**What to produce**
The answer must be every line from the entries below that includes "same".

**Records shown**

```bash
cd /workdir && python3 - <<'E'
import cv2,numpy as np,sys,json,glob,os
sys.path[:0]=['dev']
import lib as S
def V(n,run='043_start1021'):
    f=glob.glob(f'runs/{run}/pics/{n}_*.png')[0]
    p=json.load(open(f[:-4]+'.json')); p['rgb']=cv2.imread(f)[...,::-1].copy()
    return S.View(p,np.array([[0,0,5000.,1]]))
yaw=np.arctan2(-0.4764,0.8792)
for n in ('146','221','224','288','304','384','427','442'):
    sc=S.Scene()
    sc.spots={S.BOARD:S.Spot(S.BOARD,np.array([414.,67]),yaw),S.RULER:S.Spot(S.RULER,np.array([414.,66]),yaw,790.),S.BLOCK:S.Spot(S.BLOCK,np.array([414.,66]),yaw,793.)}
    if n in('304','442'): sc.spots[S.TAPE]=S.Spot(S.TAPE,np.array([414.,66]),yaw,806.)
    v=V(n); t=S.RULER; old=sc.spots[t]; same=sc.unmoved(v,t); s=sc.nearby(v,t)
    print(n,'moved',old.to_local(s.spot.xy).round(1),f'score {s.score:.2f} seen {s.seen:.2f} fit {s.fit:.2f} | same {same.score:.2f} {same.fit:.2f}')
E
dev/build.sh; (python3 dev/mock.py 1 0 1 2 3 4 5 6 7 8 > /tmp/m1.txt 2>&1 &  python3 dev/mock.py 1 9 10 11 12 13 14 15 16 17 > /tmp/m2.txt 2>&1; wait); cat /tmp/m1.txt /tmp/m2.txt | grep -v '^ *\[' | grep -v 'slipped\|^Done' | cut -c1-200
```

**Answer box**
    v=V(n); t=S.RULER; old=sc.spots[t]; same=sc.unmoved(v,t); s=sc.nearby(v,t)
    print(n,'moved',old.to_local(s.spot.xy).round(1),f'score {s.score:.2f} seen {s.seen:.2f} fit {s.fit:.2f} | same {same.score:.2f} {same.fit:.2f}')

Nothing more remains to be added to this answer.